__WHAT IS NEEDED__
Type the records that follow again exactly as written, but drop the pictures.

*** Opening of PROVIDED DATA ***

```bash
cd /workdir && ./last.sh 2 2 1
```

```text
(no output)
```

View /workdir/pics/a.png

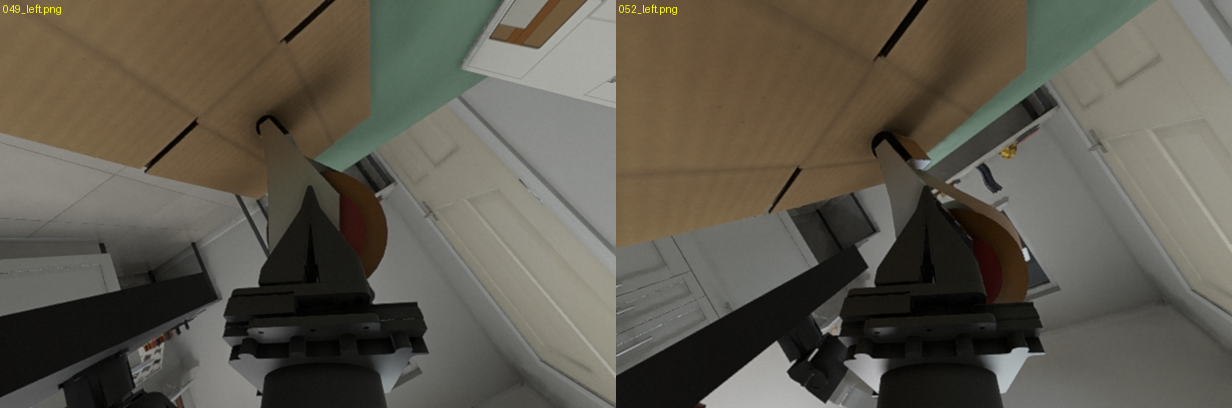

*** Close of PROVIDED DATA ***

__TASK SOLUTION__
```bash
cd /workdir && ./last.sh 2 2 1
```

```text
(no output)
```

View /workdir/pics/a.png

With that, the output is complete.